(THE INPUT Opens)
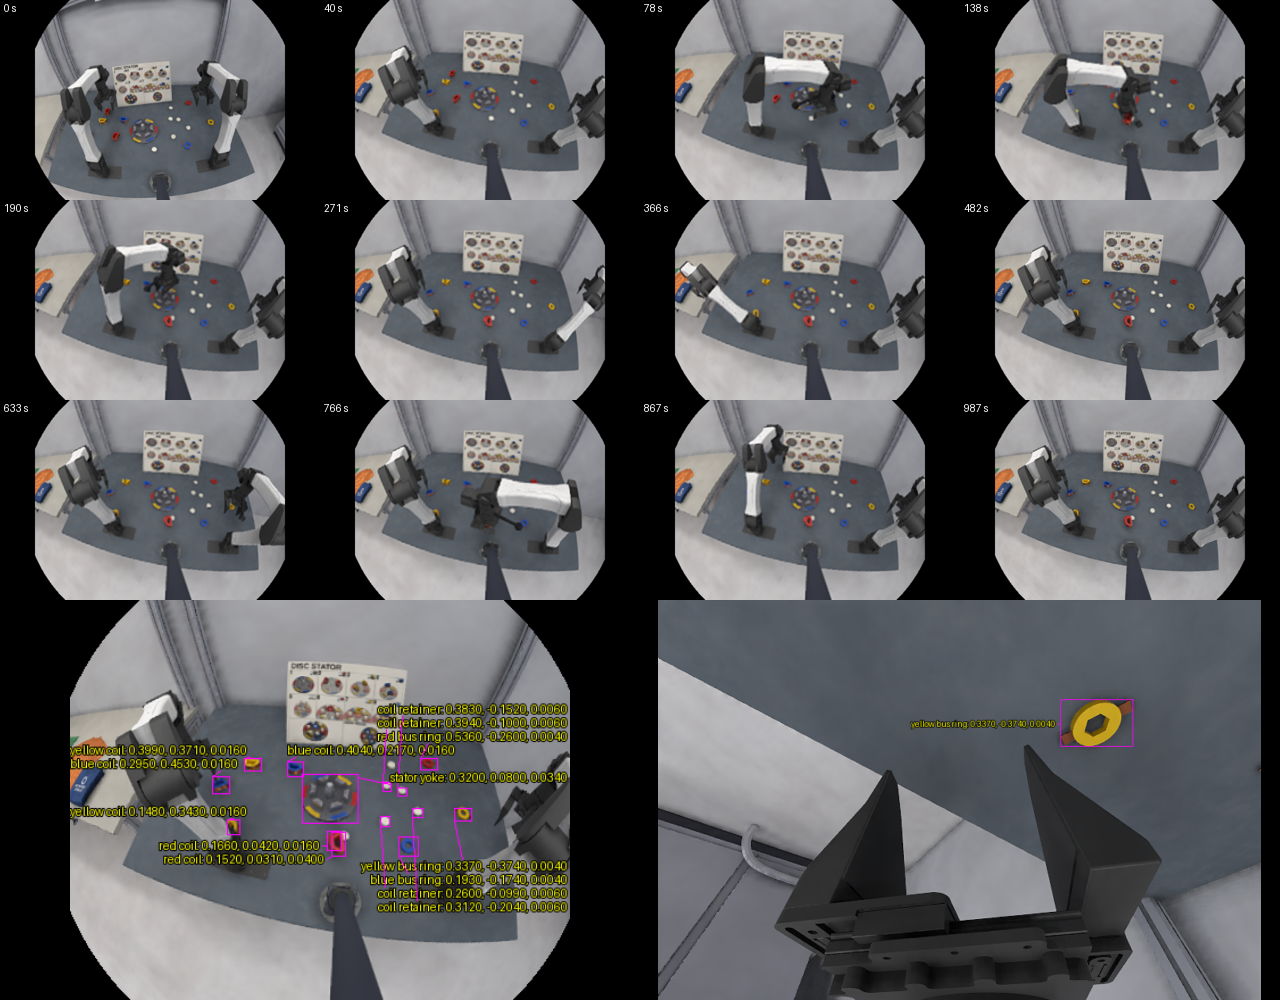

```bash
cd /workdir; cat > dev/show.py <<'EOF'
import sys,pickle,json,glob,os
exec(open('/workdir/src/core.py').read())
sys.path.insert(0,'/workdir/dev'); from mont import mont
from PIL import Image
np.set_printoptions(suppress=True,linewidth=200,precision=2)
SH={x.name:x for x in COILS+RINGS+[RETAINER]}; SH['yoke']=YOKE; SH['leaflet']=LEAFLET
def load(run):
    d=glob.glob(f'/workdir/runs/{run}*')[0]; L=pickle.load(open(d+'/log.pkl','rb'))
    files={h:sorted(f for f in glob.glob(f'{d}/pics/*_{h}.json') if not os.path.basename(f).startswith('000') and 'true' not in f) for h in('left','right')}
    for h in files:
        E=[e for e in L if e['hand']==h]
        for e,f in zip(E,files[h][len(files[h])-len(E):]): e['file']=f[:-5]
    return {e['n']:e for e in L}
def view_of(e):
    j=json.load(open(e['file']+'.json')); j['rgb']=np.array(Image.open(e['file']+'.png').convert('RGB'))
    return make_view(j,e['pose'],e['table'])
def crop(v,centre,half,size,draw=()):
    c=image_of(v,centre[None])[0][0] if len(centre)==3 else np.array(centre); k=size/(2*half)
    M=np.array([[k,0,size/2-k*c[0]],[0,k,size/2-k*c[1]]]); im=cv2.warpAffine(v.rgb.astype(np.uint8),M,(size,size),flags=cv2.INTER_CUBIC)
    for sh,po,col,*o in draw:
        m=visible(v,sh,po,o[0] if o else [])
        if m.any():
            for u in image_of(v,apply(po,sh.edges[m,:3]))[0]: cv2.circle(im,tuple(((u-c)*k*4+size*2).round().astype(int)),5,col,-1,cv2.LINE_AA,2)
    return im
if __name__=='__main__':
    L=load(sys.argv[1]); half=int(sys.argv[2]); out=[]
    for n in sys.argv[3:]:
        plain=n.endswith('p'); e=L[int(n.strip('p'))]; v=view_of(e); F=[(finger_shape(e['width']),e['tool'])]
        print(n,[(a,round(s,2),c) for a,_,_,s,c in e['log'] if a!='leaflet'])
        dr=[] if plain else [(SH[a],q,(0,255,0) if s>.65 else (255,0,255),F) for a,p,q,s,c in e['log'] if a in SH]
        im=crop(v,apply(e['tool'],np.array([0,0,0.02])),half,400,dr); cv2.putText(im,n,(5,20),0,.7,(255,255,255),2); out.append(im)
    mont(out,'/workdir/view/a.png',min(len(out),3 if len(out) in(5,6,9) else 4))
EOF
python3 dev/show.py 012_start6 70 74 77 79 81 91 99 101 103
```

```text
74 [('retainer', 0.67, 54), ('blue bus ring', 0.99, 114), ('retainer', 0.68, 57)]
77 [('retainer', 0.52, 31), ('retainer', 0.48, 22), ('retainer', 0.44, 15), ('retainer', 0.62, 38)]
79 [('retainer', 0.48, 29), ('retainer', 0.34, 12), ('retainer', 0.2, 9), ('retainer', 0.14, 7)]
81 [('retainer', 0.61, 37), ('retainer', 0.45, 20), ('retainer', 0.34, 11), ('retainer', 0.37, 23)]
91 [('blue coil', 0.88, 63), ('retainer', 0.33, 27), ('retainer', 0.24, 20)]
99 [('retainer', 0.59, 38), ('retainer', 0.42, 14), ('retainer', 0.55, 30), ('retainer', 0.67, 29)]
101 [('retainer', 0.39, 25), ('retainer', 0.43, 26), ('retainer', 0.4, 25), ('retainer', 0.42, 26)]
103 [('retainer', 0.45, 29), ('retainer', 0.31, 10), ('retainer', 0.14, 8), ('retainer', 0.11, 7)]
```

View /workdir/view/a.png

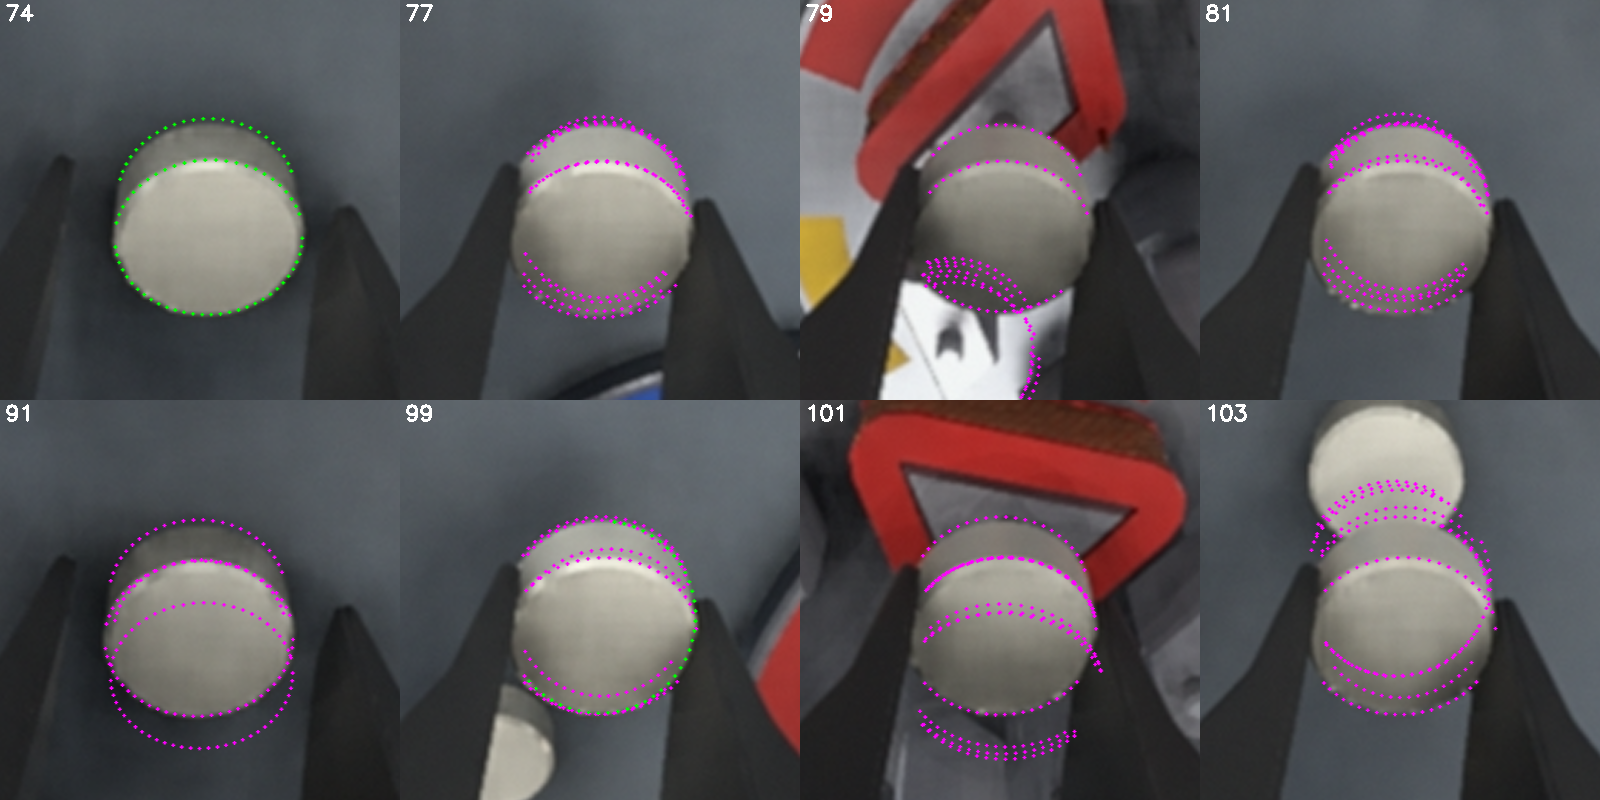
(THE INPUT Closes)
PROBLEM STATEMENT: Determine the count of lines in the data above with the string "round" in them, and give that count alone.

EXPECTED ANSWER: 2